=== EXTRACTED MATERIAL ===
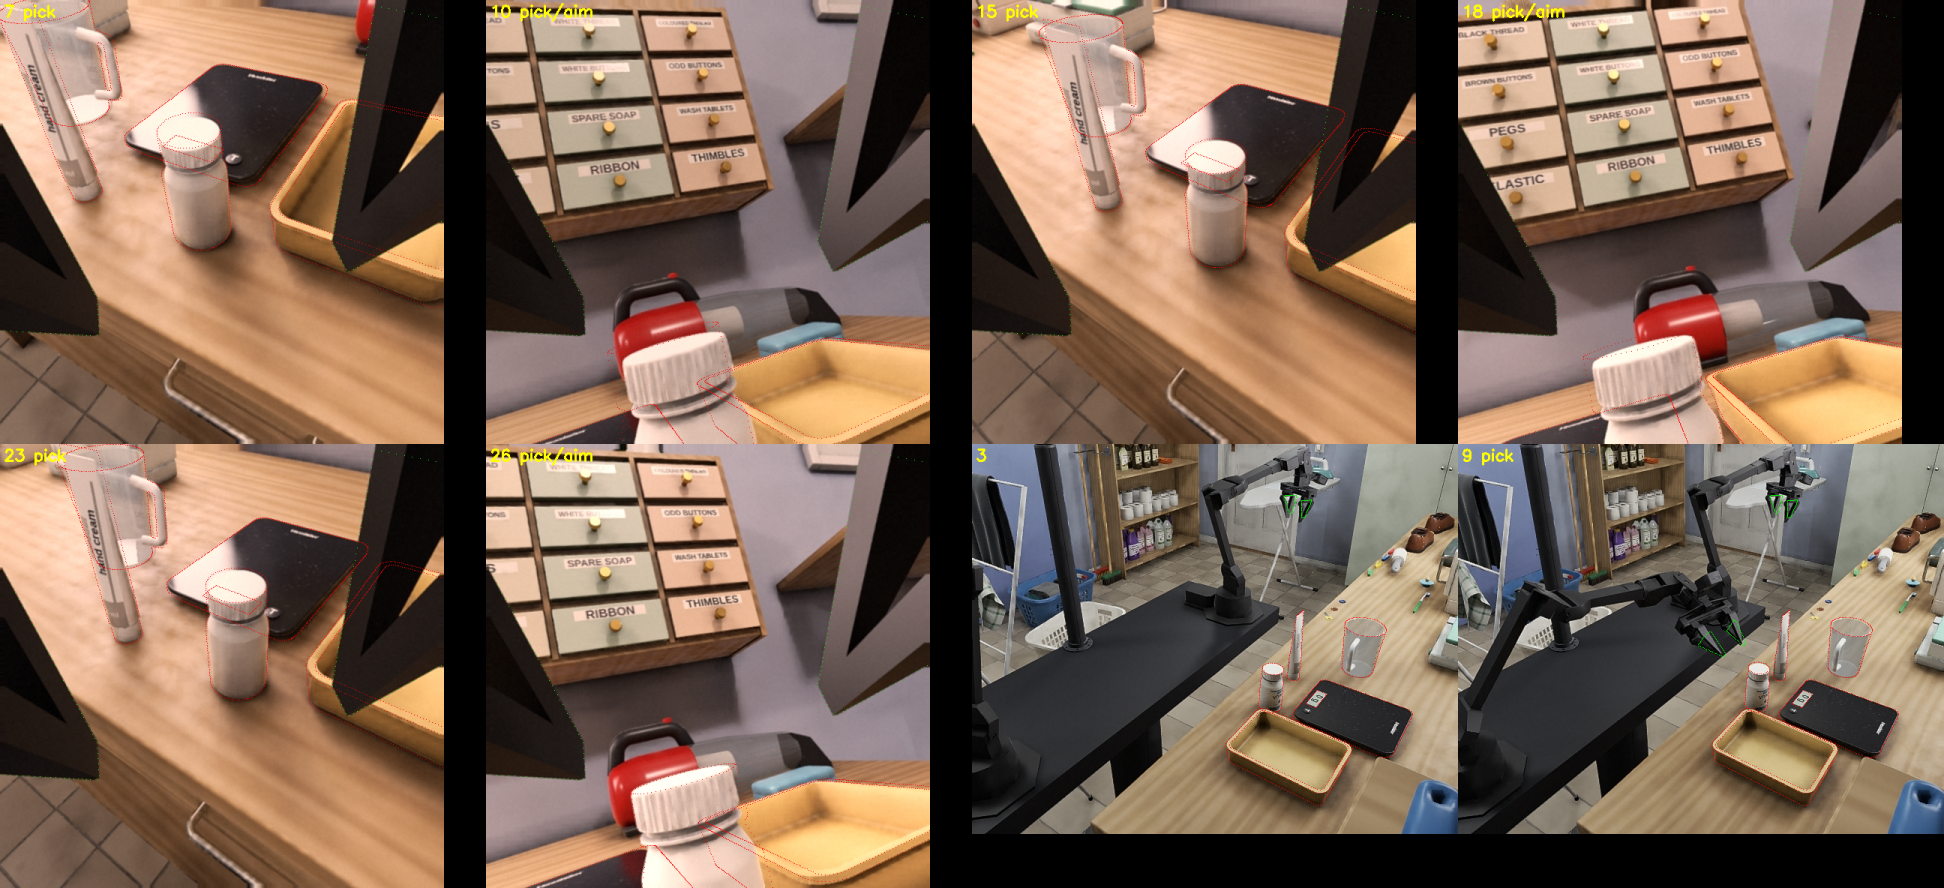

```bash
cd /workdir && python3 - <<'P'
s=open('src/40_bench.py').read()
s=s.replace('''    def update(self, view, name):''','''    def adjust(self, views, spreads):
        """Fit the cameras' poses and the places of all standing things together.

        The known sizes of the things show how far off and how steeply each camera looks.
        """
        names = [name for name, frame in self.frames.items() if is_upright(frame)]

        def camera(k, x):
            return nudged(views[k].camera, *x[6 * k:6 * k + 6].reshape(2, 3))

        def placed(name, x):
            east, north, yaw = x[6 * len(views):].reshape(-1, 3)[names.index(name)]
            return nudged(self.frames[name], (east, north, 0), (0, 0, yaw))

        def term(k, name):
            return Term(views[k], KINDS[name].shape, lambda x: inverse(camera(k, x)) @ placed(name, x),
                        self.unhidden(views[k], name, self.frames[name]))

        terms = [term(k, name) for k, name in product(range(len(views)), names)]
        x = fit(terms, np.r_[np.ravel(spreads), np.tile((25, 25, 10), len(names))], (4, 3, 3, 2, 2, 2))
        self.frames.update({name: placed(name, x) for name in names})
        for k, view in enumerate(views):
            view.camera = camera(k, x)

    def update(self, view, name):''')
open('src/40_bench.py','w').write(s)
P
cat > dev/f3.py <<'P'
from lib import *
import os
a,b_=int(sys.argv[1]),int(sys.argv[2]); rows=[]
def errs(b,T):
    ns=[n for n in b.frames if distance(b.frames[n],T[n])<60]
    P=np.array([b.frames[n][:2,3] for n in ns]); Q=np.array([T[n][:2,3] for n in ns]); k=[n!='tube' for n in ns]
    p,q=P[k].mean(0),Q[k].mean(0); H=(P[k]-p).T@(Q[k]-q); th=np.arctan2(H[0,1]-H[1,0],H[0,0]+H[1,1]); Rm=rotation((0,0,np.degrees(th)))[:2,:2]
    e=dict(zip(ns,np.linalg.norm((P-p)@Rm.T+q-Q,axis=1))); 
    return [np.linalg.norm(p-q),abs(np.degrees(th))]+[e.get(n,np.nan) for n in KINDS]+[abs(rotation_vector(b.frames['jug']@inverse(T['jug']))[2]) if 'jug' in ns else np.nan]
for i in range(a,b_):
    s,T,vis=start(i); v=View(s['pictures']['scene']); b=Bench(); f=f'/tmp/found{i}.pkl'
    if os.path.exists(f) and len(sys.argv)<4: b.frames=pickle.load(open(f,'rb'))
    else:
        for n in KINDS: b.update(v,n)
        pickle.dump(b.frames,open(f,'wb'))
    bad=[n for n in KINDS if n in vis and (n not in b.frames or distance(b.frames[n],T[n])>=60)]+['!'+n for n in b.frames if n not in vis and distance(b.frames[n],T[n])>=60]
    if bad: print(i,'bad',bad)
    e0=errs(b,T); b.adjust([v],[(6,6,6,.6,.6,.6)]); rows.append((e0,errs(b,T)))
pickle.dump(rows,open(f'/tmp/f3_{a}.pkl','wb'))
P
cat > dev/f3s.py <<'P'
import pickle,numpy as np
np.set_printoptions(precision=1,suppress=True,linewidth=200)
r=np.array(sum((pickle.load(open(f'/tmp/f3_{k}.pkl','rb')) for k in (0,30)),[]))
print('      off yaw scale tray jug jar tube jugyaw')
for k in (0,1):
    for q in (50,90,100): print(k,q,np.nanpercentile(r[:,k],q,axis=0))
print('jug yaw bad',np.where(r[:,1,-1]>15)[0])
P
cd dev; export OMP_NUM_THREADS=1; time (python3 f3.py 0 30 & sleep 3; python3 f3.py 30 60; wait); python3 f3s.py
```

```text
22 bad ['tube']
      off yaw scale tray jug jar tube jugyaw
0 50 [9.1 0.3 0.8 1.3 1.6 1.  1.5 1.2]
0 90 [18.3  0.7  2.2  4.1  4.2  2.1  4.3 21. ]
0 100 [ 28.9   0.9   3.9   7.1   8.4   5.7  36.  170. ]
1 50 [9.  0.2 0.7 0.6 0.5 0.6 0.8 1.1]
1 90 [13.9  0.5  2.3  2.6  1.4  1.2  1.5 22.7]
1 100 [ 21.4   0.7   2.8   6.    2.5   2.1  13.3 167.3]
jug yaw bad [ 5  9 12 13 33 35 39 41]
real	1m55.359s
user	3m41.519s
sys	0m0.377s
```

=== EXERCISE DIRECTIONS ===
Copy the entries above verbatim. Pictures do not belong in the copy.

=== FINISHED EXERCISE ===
```bash
cd /workdir && python3 - <<'P'
s=open('src/40_bench.py').read()
s=s.replace('''    def update(self, view, name):''','''    def adjust(self, views, spreads):
        """Fit the cameras' poses and the places of all standing things together.

        The known sizes of the things show how far off and how steeply each camera looks.
        """
        names = [name for name, frame in self.frames.items() if is_upright(frame)]

        def camera(k, x):
            return nudged(views[k].camera, *x[6 * k:6 * k + 6].reshape(2, 3))

        def placed(name, x):
            east, north, yaw = x[6 * len(views):].reshape(-1, 3)[names.index(name)]
            return nudged(self.frames[name], (east, north, 0), (0, 0, yaw))

        def term(k, name):
            return Term(views[k], KINDS[name].shape, lambda x: inverse(camera(k, x)) @ placed(name, x),
                        self.unhidden(views[k], name, self.frames[name]))

        terms = [term(k, name) for k, name in product(range(len(views)), names)]
        x = fit(terms, np.r_[np.ravel(spreads), np.tile((25, 25, 10), len(names))], (4, 3, 3, 2, 2, 2))
        self.frames.update({name: placed(name, x) for name in names})
        for k, view in enumerate(views):
            view.camera = camera(k, x)

    def update(self, view, name):''')
open('src/40_bench.py','w').write(s)
P
cat > dev/f3.py <<'P'
from lib import *
import os
a,b_=int(sys.argv[1]),int(sys.argv[2]); rows=[]
def errs(b,T):
    ns=[n for n in b.frames if distance(b.frames[n],T[n])<60]
    P=np.array([b.frames[n][:2,3] for n in ns]); Q=np.array([T[n][:2,3] for n in ns]); k=[n!='tube' for n in ns]
    p,q=P[k].mean(0),Q[k].mean(0); H=(P[k]-p).T@(Q[k]-q); th=np.arctan2(H[0,1]-H[1,0],H[0,0]+H[1,1]); Rm=rotation((0,0,np.degrees(th)))[:2,:2]
    e=dict(zip(ns,np.linalg.norm((P-p)@Rm.T+q-Q,axis=1))); 
    return [np.linalg.norm(p-q),abs(np.degrees(th))]+[e.get(n,np.nan) for n in KINDS]+[abs(rotation_vector(b.frames['jug']@inverse(T['jug']))[2]) if 'jug' in ns else np.nan]
for i in range(a,b_):
    s,T,vis=start(i); v=View(s['pictures']['scene']); b=Bench(); f=f'/tmp/found{i}.pkl'
    if os.path.exists(f) and len(sys.argv)<4: b.frames=pickle.load(open(f,'rb'))
    else:
        for n in KINDS: b.update(v,n)
        pickle.dump(b.frames,open(f,'wb'))
    bad=[n for n in KINDS if n in vis and (n not in b.frames or distance(b.frames[n],T[n])>=60)]+['!'+n for n in b.frames if n not in vis and distance(b.frames[n],T[n])>=60]
    if bad: print(i,'bad',bad)
    e0=errs(b,T); b.adjust([v],[(6,6,6,.6,.6,.6)]); rows.append((e0,errs(b,T)))
pickle.dump(rows,open(f'/tmp/f3_{a}.pkl','wb'))
P
cat > dev/f3s.py <<'P'
import pickle,numpy as np
np.set_printoptions(precision=1,suppress=True,linewidth=200)
r=np.array(sum((pickle.load(open(f'/tmp/f3_{k}.pkl','rb')) for k in (0,30)),[]))
print('      off yaw scale tray jug jar tube jugyaw')
for k in (0,1):
    for q in (50,90,100): print(k,q,np.nanpercentile(r[:,k],q,axis=0))
print('jug yaw bad',np.where(r[:,1,-1]>15)[0])
P
cd dev; export OMP_NUM_THREADS=1; time (python3 f3.py 0 30 & sleep 3; python3 f3.py 30 60; wait); python3 f3s.py
```

```text
22 bad ['tube']
      off yaw scale tray jug jar tube jugyaw
0 50 [9.1 0.3 0.8 1.3 1.6 1.  1.5 1.2]
0 90 [18.3  0.7  2.2  4.1  4.2  2.1  4.3 21. ]
0 100 [ 28.9   0.9   3.9   7.1   8.4   5.7  36.  170. ]
1 50 [9.  0.2 0.7 0.6 0.5 0.6 0.8 1.1]
1 90 [13.9  0.5  2.3  2.6  1.4  1.2  1.5 22.7]
1 100 [ 21.4   0.7   2.8   6.    2.5   2.1  13.3 167.3]
jug yaw bad [ 5  9 12 13 33 35 39 41]
real	1m55.359s
user	3m41.519s
sys	0m0.377s
```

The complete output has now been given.